Wednesday, August 21, 2013

Evaluation of the Next Generation Science Standards


The Next Generation Science Standards (NGSS) received a C grade from the Thomas B. Fordham Institute in its final evaluation.

This grade is clearly inferior to those awarded to twelve states and the District of Columbia, as well as the NAEP and TIMSS frameworks, as ranked in the State of State Science Standards 2012. At the same time, the NGSS grade is clearly superior to grades given to the science standards of sixteen states—and the PISA framework. (The remaining states—twenty-two in all—earned scores so similar to NGSS as to be judged, on their merits, “too close to call.” Ditto the ACT science assessment framework.)

After analyzing the content, rigor, and clarity of NGSS, the Fordham Institute’s expert review team identified these key shortcomings:

1. Science standards should integrate and balance necessary content with critical “practices” through which students can extend learning and deepen understanding. The NGSS fail to achieve this balance; they too often gloss over or omit entirely the content that students need in order to make practices both feasible and worthwhile.

2. While ostensibly aimed at preparing all students to be “college and career ready,” the NGSS omit essential prerequisite content that would lay the groundwork for high school physics and chemistry, let alone for college-level science. And the newly-released “Appendix K,” which provides suggested “course sequences” for middle and high school, imply that the NGSS include the essential content that IS the foundation for high school physics and chemistry courses. They do not.

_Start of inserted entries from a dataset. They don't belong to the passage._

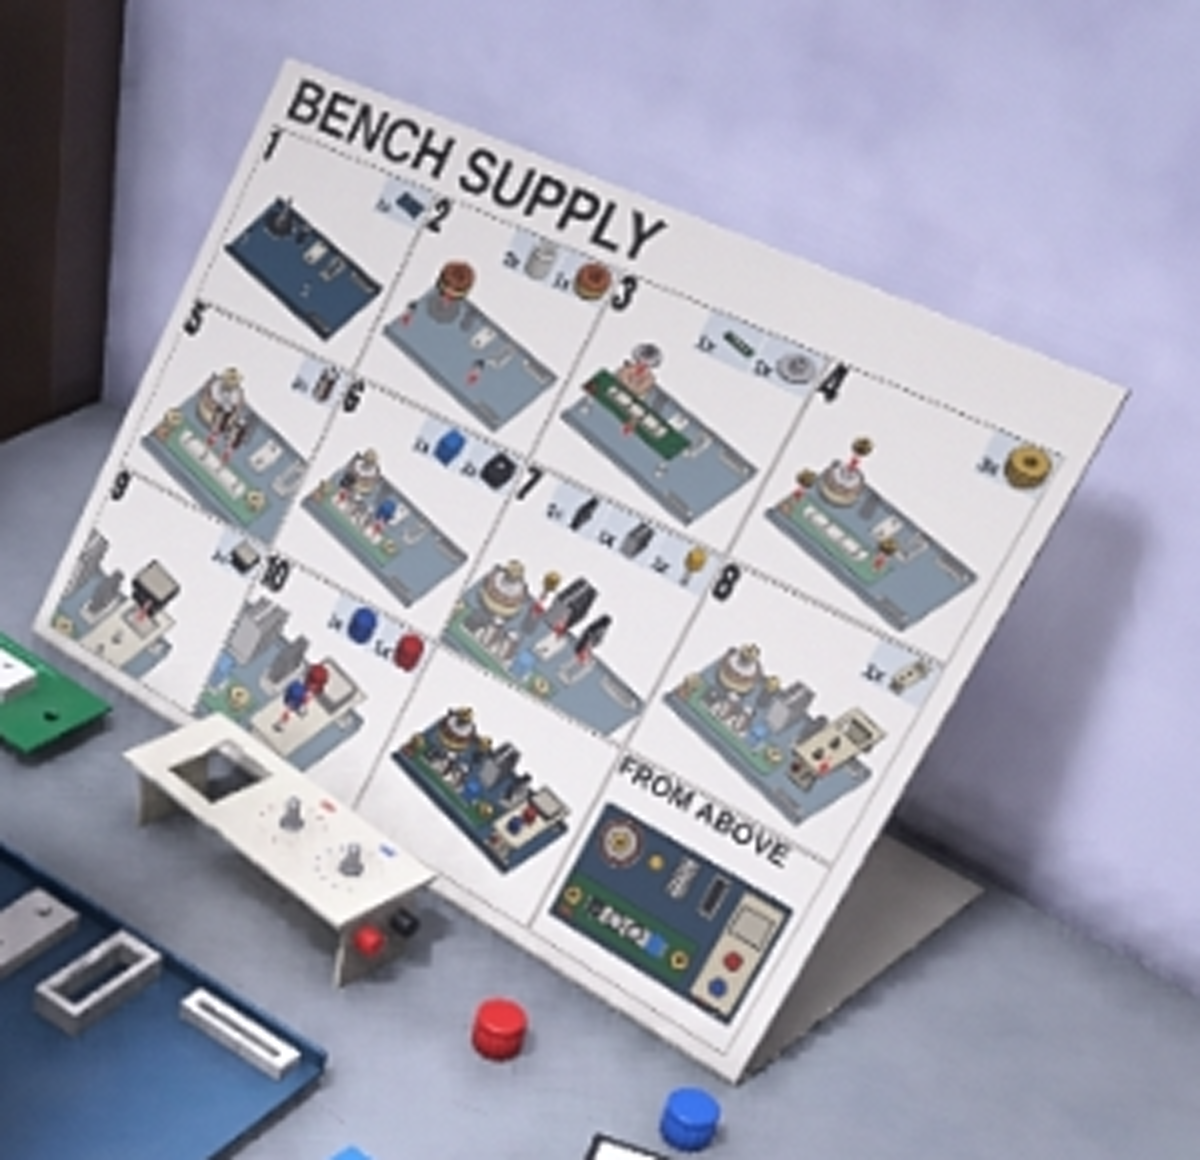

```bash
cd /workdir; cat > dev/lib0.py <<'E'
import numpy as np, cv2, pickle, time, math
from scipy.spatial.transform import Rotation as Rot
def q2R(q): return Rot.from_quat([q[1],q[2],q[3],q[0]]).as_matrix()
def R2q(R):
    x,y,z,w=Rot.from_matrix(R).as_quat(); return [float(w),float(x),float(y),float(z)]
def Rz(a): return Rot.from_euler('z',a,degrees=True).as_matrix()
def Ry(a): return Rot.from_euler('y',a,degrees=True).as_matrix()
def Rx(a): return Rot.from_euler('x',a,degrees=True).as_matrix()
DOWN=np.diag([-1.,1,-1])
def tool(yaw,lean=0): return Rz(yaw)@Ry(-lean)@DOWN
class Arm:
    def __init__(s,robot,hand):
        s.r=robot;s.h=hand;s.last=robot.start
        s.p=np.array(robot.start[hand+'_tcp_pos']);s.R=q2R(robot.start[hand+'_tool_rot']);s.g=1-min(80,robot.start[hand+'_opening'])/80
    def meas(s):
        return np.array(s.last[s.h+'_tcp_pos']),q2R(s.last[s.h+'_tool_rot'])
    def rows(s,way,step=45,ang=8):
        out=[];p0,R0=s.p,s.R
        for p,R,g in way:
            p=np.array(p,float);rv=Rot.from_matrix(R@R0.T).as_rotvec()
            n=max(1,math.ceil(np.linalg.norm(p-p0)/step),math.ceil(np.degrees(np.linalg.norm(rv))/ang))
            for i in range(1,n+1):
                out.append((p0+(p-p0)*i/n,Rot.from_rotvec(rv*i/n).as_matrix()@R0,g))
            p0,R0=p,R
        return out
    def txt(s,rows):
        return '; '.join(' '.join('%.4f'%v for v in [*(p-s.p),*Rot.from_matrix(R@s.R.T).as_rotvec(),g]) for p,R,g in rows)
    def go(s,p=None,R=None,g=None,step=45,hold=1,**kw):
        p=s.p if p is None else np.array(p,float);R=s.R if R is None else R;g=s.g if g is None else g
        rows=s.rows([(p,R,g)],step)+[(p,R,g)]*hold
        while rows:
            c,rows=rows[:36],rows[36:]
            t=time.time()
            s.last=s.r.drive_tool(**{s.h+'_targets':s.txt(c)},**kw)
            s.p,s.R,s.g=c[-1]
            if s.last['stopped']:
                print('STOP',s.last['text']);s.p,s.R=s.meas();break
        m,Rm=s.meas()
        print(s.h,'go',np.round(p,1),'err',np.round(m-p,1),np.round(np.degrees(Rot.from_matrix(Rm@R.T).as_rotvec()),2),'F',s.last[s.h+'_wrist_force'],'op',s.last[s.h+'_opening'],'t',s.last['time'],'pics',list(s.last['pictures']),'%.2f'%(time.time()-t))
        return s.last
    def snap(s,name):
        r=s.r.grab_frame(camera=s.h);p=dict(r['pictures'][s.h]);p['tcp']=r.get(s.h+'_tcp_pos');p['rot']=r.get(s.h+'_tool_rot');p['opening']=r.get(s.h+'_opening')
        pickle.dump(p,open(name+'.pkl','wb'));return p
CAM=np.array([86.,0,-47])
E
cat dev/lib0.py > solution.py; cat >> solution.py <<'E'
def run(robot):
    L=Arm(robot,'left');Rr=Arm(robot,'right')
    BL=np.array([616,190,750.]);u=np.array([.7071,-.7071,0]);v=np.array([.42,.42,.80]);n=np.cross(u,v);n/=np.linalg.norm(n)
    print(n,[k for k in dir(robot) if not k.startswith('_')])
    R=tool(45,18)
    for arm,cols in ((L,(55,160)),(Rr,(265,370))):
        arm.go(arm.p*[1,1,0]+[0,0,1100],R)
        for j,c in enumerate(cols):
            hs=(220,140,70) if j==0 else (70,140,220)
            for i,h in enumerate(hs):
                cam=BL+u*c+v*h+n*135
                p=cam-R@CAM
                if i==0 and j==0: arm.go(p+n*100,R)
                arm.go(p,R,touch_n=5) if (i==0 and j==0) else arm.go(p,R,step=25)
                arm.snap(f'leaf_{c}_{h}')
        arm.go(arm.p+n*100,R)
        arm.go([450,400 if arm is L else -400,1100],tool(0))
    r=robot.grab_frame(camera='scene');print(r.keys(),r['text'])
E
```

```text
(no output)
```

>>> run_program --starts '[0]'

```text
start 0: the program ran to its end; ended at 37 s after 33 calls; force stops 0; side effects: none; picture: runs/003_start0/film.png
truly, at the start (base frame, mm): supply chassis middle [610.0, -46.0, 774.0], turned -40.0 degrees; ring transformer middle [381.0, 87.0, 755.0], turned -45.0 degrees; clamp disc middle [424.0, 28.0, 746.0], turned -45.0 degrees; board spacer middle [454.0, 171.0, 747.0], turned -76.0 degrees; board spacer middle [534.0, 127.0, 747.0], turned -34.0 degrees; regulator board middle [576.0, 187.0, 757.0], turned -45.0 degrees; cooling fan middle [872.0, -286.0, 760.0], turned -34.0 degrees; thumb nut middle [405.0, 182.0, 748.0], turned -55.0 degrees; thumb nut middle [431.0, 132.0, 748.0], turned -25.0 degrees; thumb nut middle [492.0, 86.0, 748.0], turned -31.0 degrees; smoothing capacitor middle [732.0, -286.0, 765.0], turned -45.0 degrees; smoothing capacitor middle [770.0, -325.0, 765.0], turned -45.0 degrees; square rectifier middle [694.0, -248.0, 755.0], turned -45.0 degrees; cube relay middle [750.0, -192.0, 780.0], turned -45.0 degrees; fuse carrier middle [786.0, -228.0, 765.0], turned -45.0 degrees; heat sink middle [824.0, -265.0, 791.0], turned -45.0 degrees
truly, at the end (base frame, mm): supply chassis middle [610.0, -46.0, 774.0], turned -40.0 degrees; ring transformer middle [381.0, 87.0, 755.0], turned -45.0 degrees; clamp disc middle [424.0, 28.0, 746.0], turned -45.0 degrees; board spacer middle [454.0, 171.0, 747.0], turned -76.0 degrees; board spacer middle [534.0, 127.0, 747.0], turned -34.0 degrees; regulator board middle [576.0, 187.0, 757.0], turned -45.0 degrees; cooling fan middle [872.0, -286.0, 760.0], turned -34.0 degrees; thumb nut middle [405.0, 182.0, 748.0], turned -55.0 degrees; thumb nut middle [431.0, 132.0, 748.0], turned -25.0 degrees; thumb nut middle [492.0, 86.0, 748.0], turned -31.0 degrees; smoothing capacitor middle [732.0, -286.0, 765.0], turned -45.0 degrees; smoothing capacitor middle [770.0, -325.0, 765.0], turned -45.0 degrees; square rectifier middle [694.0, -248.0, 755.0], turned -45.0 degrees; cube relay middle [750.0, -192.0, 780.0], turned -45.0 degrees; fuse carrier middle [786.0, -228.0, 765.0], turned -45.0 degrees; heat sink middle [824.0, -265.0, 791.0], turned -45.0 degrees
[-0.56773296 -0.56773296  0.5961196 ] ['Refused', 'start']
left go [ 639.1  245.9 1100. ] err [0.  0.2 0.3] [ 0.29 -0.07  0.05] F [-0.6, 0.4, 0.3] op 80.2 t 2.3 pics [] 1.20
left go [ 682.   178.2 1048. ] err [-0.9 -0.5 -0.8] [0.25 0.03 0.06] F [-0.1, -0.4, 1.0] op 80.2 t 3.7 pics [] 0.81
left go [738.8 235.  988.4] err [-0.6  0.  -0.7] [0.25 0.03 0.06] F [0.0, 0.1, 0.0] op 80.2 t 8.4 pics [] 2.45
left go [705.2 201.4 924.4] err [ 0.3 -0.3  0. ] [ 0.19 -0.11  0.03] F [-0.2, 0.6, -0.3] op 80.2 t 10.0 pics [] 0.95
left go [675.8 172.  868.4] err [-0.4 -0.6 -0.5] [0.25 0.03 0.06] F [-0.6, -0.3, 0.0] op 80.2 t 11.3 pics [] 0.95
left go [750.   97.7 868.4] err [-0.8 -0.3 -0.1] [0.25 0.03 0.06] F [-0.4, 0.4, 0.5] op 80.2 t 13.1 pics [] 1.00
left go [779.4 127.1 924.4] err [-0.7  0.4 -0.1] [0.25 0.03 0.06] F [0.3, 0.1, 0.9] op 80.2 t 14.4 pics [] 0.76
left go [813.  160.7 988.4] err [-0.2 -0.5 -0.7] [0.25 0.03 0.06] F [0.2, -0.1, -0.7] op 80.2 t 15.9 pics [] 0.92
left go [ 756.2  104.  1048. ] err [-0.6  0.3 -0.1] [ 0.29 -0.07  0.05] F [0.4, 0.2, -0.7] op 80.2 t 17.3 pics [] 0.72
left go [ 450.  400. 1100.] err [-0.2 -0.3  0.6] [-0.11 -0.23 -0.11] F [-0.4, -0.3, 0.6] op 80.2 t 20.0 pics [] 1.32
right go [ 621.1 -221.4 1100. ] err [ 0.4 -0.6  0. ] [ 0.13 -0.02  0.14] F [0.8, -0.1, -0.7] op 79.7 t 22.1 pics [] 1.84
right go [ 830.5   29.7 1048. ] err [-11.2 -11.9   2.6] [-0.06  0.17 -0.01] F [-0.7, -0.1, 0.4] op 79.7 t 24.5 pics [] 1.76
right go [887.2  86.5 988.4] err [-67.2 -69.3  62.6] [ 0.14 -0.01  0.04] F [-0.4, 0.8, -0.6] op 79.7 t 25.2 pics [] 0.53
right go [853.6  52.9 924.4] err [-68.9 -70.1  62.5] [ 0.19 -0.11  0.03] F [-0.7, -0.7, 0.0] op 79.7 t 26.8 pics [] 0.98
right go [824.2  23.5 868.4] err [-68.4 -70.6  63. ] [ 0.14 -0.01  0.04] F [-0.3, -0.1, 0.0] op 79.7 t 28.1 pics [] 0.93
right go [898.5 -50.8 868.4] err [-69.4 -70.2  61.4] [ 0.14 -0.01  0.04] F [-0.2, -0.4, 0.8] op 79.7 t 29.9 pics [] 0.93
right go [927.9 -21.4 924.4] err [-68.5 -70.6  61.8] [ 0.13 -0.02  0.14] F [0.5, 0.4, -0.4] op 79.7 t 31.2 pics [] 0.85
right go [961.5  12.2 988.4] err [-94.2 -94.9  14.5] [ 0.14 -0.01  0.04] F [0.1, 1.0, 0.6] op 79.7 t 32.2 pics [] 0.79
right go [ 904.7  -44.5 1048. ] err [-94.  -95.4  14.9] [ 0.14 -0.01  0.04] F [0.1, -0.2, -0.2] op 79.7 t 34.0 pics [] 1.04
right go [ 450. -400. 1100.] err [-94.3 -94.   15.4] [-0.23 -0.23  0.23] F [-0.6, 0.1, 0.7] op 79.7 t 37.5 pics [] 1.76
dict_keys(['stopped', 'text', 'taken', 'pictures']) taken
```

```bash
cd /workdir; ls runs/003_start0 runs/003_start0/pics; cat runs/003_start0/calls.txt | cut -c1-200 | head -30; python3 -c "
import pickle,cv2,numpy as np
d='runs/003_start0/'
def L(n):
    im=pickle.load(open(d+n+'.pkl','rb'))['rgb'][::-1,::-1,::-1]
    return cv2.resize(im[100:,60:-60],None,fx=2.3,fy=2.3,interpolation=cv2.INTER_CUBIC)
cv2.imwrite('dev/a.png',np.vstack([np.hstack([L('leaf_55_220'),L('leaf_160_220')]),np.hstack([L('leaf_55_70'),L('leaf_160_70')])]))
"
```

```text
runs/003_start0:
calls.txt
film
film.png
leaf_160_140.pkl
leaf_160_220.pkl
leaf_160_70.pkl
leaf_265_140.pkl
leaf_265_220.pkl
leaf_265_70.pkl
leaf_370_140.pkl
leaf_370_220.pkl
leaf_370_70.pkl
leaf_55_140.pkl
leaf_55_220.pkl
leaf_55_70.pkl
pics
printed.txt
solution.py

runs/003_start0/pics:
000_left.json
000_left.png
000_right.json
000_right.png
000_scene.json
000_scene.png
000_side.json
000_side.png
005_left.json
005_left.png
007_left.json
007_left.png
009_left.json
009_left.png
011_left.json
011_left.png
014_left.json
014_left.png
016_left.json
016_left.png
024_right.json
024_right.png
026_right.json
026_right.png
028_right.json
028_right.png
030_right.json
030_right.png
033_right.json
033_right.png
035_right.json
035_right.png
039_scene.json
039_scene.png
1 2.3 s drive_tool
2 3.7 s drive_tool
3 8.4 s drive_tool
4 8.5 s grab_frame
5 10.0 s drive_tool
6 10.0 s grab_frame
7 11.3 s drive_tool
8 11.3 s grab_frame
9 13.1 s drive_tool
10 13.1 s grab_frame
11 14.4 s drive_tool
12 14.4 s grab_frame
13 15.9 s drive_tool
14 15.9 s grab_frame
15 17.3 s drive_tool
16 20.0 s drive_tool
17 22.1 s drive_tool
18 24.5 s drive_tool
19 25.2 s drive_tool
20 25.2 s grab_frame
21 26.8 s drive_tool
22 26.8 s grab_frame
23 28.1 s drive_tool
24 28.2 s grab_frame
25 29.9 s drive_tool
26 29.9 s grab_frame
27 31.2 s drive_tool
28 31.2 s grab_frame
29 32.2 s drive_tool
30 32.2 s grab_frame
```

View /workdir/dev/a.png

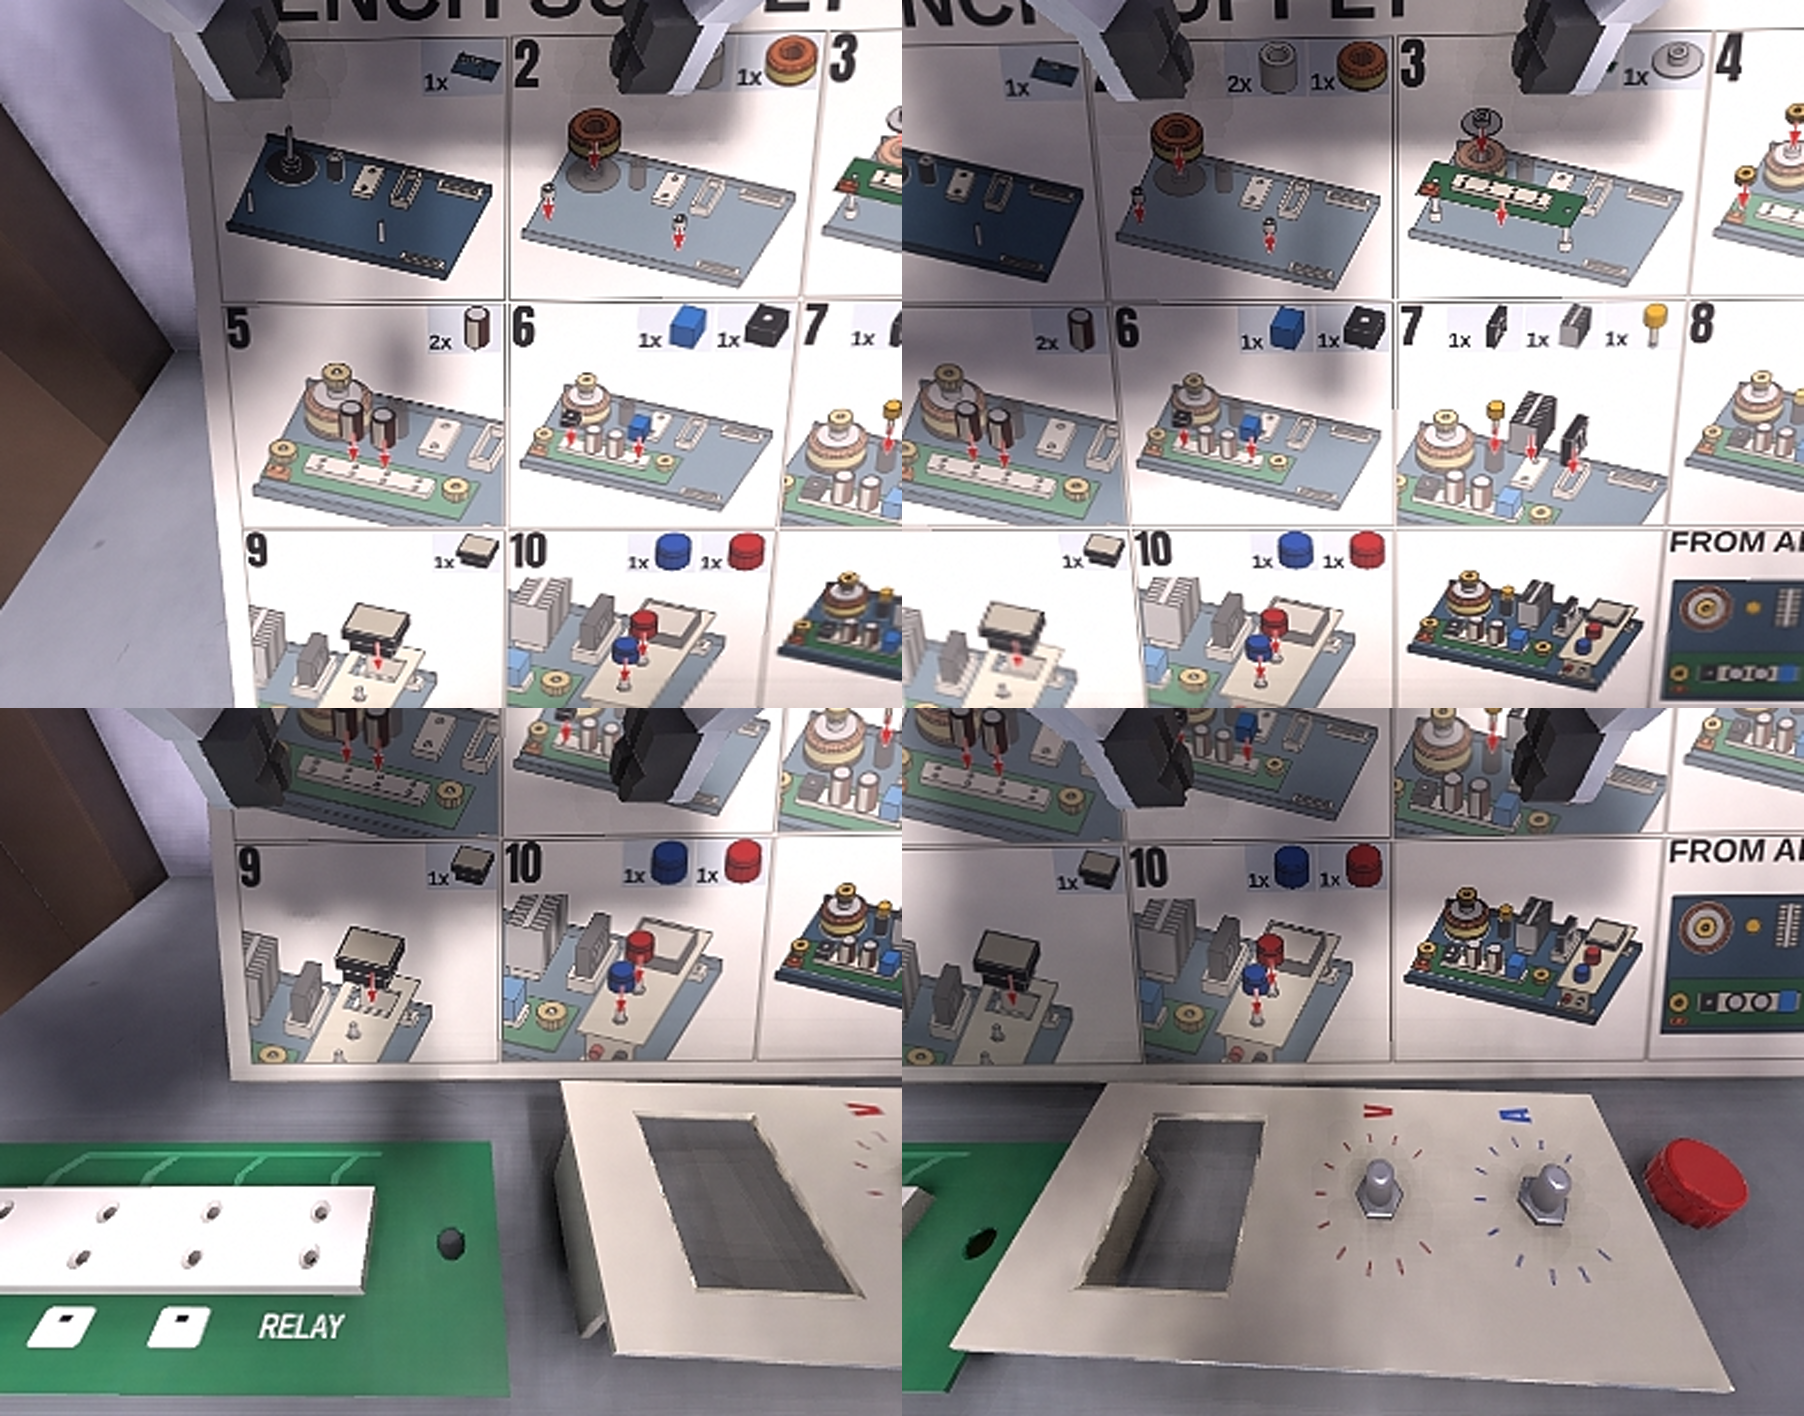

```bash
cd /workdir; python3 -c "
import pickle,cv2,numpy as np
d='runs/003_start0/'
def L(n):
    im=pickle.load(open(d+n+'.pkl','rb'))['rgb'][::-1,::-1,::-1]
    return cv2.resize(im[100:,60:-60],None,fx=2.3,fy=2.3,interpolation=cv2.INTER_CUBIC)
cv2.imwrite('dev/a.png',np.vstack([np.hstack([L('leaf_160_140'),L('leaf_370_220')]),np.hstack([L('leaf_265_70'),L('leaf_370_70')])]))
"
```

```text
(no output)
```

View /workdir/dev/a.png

3. Too often, the NGSS standards assume that students have mastered essential prerequisite content that is never spelled out within the NGSS for earlier grades. Standards, the reviewers note, should clarify and prioritize what content and skills are essential at every grade level.

4. The NGSS incorporate “assessment boundaries” in some standards that are meant to limit the scope of knowledge and skills to be tested on state assessments, but will likely have the unintended effect of limiting curriculum and instruction. What’s more, often the content that is excluded by the boundaries is grade appropriate and part of the necessary foundation for future learning.

5. NGSS fail to include much math content that is critical to science learning, especially at the high-school level, where it is essential to learning physics and chemistry. The
reviewers write that the standards “seem to assiduously dodge the mathematical demands inherent in the subjects covered”— a missed opportunity as many states prepare to implement higher math standards under the Common Core.